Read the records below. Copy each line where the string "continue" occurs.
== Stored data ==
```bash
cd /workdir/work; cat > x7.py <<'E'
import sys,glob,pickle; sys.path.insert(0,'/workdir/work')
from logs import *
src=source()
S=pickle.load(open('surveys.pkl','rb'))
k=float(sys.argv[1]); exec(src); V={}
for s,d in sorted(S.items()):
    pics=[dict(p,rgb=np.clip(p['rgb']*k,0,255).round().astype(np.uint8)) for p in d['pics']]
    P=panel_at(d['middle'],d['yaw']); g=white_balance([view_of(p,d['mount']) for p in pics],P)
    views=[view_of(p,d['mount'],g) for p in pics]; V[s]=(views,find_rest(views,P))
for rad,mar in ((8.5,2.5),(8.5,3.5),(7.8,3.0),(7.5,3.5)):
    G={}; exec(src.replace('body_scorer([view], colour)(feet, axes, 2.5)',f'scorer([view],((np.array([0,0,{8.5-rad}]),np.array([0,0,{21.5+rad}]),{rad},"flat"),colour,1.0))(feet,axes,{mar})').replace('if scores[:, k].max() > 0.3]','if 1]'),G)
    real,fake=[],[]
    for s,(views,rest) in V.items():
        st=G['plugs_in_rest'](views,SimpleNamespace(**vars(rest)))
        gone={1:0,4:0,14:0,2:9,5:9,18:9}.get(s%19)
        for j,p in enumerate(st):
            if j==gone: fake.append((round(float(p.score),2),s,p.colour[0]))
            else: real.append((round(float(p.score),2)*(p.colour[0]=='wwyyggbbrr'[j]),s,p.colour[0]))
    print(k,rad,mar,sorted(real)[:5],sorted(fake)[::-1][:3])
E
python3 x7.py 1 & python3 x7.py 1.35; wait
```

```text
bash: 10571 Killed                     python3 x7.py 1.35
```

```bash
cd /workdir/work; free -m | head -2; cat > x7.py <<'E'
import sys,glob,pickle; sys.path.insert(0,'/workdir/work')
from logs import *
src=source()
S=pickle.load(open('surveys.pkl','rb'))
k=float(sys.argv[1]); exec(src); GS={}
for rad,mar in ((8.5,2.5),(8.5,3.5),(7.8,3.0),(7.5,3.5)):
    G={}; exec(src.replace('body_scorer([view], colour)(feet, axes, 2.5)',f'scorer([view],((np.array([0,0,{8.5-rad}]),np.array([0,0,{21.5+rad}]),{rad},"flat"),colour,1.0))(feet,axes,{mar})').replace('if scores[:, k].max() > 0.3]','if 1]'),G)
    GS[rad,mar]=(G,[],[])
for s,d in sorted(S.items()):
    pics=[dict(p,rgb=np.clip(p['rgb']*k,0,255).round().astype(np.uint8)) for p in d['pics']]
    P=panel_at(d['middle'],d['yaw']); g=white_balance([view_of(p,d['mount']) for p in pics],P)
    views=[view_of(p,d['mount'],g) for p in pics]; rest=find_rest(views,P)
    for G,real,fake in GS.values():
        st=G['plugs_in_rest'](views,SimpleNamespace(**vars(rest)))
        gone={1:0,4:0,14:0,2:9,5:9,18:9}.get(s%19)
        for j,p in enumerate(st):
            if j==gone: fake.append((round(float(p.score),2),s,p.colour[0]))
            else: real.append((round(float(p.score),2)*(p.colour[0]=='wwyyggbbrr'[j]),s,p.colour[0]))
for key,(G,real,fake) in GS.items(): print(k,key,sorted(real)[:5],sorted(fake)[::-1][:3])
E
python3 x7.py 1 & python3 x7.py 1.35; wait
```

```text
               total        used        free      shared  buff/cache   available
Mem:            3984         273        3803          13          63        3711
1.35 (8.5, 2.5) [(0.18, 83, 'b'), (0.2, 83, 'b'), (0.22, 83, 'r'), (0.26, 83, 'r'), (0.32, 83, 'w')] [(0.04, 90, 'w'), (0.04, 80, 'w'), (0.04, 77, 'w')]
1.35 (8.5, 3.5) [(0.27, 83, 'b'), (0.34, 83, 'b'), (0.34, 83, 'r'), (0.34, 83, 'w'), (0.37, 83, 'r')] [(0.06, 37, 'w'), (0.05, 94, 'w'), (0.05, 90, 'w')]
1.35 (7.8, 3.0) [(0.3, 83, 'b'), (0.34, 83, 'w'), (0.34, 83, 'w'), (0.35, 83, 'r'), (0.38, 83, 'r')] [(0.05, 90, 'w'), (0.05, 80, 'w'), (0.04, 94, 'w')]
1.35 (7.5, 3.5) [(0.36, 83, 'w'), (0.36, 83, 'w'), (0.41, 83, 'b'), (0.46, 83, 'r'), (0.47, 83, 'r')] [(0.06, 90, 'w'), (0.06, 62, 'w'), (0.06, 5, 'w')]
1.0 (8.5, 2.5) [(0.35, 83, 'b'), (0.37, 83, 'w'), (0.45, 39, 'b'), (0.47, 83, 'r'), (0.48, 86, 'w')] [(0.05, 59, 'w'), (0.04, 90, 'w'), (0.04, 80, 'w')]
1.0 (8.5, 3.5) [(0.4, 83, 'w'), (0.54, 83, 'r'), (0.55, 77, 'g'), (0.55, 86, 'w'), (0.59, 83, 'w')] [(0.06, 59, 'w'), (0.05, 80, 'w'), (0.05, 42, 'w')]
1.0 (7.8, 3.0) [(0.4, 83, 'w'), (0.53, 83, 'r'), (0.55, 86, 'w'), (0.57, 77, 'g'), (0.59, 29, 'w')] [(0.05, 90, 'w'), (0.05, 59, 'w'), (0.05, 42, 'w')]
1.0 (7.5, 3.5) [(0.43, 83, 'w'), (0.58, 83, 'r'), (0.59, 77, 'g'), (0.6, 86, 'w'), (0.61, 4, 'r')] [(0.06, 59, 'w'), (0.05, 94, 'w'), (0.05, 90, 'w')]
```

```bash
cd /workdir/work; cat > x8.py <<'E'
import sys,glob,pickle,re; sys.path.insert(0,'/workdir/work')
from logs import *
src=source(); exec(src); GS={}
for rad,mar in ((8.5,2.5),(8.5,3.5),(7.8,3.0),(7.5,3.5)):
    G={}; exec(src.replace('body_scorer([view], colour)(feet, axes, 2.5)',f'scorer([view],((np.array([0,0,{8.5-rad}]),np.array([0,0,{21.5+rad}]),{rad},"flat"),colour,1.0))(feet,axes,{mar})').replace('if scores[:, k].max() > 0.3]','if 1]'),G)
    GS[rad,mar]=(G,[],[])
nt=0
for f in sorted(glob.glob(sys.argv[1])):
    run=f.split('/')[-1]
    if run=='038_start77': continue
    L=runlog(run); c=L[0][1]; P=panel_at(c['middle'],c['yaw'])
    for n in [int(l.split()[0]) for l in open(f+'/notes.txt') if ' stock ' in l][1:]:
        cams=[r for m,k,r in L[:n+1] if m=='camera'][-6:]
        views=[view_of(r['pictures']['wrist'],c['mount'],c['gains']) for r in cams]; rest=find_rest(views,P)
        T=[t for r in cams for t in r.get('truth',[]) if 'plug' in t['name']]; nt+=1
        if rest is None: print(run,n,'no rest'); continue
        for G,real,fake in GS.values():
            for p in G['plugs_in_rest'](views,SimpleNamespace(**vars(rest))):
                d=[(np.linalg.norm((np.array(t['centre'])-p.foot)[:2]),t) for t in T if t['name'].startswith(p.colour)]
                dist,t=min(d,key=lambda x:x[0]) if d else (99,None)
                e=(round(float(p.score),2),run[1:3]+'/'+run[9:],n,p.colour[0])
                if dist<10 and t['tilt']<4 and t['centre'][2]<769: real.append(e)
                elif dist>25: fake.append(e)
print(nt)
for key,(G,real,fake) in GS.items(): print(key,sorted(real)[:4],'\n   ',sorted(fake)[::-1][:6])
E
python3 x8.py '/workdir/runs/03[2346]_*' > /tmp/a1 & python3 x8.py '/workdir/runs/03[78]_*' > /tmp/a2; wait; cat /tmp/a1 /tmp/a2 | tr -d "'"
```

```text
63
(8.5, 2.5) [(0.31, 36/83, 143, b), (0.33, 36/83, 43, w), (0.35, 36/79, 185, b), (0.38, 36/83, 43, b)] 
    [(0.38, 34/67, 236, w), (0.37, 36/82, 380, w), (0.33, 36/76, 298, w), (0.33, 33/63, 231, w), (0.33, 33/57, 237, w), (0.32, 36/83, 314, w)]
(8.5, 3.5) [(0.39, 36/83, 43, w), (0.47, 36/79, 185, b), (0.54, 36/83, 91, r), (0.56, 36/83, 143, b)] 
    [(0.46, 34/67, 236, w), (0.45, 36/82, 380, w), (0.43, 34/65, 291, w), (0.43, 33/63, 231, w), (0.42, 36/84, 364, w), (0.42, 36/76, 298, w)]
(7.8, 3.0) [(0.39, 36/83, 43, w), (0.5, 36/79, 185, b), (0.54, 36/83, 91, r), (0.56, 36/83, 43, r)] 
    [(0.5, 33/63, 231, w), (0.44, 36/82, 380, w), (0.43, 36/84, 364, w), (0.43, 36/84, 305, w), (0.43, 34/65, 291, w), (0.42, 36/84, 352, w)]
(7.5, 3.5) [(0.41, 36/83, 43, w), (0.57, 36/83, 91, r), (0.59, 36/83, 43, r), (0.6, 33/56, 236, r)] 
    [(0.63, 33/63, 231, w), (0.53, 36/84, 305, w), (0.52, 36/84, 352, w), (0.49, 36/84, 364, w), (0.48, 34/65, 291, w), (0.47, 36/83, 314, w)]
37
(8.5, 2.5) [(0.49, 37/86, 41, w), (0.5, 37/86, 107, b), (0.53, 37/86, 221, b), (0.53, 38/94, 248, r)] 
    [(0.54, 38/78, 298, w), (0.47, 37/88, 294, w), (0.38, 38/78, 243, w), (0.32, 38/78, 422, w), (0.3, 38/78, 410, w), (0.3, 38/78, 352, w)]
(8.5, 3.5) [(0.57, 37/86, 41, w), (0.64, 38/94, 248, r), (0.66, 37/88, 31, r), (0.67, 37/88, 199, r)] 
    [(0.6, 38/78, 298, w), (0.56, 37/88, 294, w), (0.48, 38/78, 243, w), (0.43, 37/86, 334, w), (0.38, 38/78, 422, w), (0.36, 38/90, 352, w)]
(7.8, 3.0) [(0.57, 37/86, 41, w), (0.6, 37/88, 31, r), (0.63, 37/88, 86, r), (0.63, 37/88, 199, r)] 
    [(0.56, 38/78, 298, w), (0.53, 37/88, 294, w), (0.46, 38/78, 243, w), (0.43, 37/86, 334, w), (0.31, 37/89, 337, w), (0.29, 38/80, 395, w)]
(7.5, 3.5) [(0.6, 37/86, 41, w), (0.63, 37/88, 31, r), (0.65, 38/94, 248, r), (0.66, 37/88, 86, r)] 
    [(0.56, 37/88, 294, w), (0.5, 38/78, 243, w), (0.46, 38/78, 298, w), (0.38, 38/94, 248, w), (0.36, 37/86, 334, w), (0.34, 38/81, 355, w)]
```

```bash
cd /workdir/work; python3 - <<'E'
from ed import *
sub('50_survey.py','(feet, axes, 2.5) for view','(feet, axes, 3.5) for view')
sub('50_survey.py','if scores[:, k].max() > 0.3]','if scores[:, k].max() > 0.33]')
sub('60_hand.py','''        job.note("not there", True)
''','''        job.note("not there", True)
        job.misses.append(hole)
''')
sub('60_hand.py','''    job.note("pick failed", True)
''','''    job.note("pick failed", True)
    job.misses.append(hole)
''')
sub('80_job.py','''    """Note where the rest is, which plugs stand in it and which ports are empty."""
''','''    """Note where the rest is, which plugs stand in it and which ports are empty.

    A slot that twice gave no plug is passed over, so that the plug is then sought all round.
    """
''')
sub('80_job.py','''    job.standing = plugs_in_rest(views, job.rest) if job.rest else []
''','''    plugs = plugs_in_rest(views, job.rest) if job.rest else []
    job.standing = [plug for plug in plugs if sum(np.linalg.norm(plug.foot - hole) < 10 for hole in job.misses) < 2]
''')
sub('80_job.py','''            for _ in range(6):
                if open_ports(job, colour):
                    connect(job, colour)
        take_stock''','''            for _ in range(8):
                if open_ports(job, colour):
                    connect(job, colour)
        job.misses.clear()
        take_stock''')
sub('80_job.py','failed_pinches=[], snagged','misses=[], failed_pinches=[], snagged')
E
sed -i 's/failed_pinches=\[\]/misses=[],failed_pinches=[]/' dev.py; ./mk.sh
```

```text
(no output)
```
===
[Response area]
    if run=='038_start77': continue
        if rest is None: print(run,n,'no rest'); continue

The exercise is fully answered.